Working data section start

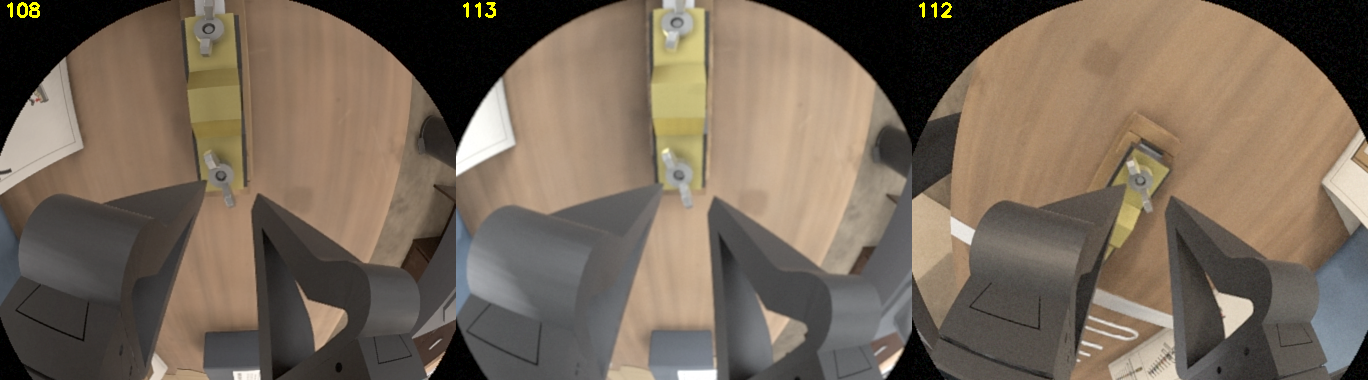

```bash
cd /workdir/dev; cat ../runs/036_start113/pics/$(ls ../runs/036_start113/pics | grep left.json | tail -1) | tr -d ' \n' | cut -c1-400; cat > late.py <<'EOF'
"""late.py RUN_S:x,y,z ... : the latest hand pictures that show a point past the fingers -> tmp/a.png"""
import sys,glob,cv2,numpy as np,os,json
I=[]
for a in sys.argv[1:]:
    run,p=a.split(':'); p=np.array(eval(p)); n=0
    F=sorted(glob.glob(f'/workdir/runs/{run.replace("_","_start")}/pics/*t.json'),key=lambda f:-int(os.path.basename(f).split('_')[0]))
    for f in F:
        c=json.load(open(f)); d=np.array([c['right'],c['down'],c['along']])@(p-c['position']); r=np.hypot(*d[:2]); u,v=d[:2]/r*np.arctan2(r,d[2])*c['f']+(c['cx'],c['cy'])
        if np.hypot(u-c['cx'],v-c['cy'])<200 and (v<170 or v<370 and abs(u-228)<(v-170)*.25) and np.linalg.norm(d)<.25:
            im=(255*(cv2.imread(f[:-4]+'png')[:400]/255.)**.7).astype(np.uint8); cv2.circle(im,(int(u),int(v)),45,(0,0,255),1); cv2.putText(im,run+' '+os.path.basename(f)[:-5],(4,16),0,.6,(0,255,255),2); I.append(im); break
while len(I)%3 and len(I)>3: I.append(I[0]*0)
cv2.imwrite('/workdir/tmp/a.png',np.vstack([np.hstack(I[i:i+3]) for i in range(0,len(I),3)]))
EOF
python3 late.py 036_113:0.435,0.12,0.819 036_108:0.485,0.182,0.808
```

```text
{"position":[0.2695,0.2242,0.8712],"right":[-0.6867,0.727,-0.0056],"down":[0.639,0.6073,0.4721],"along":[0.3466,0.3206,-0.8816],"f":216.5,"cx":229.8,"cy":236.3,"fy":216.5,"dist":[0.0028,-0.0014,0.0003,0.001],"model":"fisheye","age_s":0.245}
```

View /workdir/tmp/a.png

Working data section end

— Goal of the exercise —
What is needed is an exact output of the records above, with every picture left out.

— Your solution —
```bash
cd /workdir/dev; cat ../runs/036_start113/pics/$(ls ../runs/036_start113/pics | grep left.json | tail -1) | tr -d ' \n' | cut -c1-400; cat > late.py <<'EOF'
"""late.py RUN_S:x,y,z ... : the latest hand pictures that show a point past the fingers -> tmp/a.png"""
import sys,glob,cv2,numpy as np,os,json
I=[]
for a in sys.argv[1:]:
    run,p=a.split(':'); p=np.array(eval(p)); n=0
    F=sorted(glob.glob(f'/workdir/runs/{run.replace("_","_start")}/pics/*t.json'),key=lambda f:-int(os.path.basename(f).split('_')[0]))
    for f in F:
        c=json.load(open(f)); d=np.array([c['right'],c['down'],c['along']])@(p-c['position']); r=np.hypot(*d[:2]); u,v=d[:2]/r*np.arctan2(r,d[2])*c['f']+(c['cx'],c['cy'])
        if np.hypot(u-c['cx'],v-c['cy'])<200 and (v<170 or v<370 and abs(u-228)<(v-170)*.25) and np.linalg.norm(d)<.25:
            im=(255*(cv2.imread(f[:-4]+'png')[:400]/255.)**.7).astype(np.uint8); cv2.circle(im,(int(u),int(v)),45,(0,0,255),1); cv2.putText(im,run+' '+os.path.basename(f)[:-5],(4,16),0,.6,(0,255,255),2); I.append(im); break
while len(I)%3 and len(I)>3: I.append(I[0]*0)
cv2.imwrite('/workdir/tmp/a.png',np.vstack([np.hstack(I[i:i+3]) for i in range(0,len(I),3)]))
EOF
python3 late.py 036_113:0.435,0.12,0.819 036_108:0.485,0.182,0.808
```

```text
{"position":[0.2695,0.2242,0.8712],"right":[-0.6867,0.727,-0.0056],"down":[0.639,0.6073,0.4721],"along":[0.3466,0.3206,-0.8816],"f":216.5,"cx":229.8,"cy":236.3,"fy":216.5,"dist":[0.0028,-0.0014,0.0003,0.001],"model":"fisheye","age_s":0.245}
```

View /workdir/tmp/a.png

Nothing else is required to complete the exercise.